Arthur of Caldicot is desperate to be made a squire. When the mysterious Merlin gives him a polished obsidian stone, in its depths he sees another Arthur – a boy like and yet unlike himself, who, long ago, pulled a sword from a stone. For both, secrecy and violence are a part of their heritage, and they must unravel the complexities of the adult world to discover their own destinies. This opening volume in the trilogy won the Guardian Children’s Fiction Award.
Arthur has achieved his ambition to be made a squire, but the promise of the coming Crusade is half thrilling, half terrifying. Thankfully, Arthur can always retreat into the world of the stone. There he sees Lancelot and Guinevere burning with passion and Morgan-le-Fay plotting the downfall of King Arthur. Seeing Camelot in peril, Arthur is forced to ask himself questions about the kind of man he himself will become. Can he fight the Saracen, and perhaps his own father?

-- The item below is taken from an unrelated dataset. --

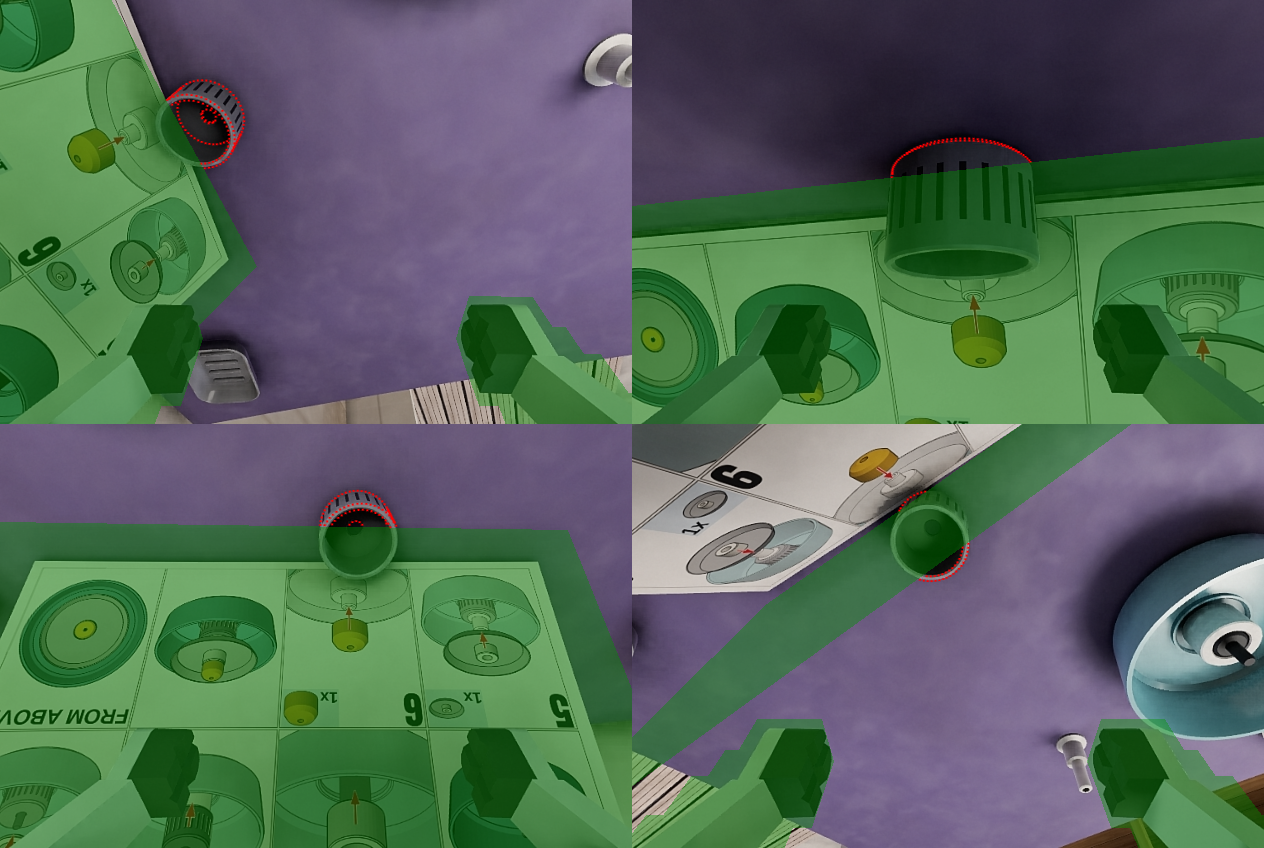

In Venice the crusader army waits, until the Doge suggests an attack on Zara in return for passage to the Holy Land. This is not the glorious battle that Arthur imagined, but Christian against Christian. Arthur discovers that there are few differences between the crusades and the battles which destroy Camelot. He must find his way, not to Jerusalem, but home to the Marches and his true destiny.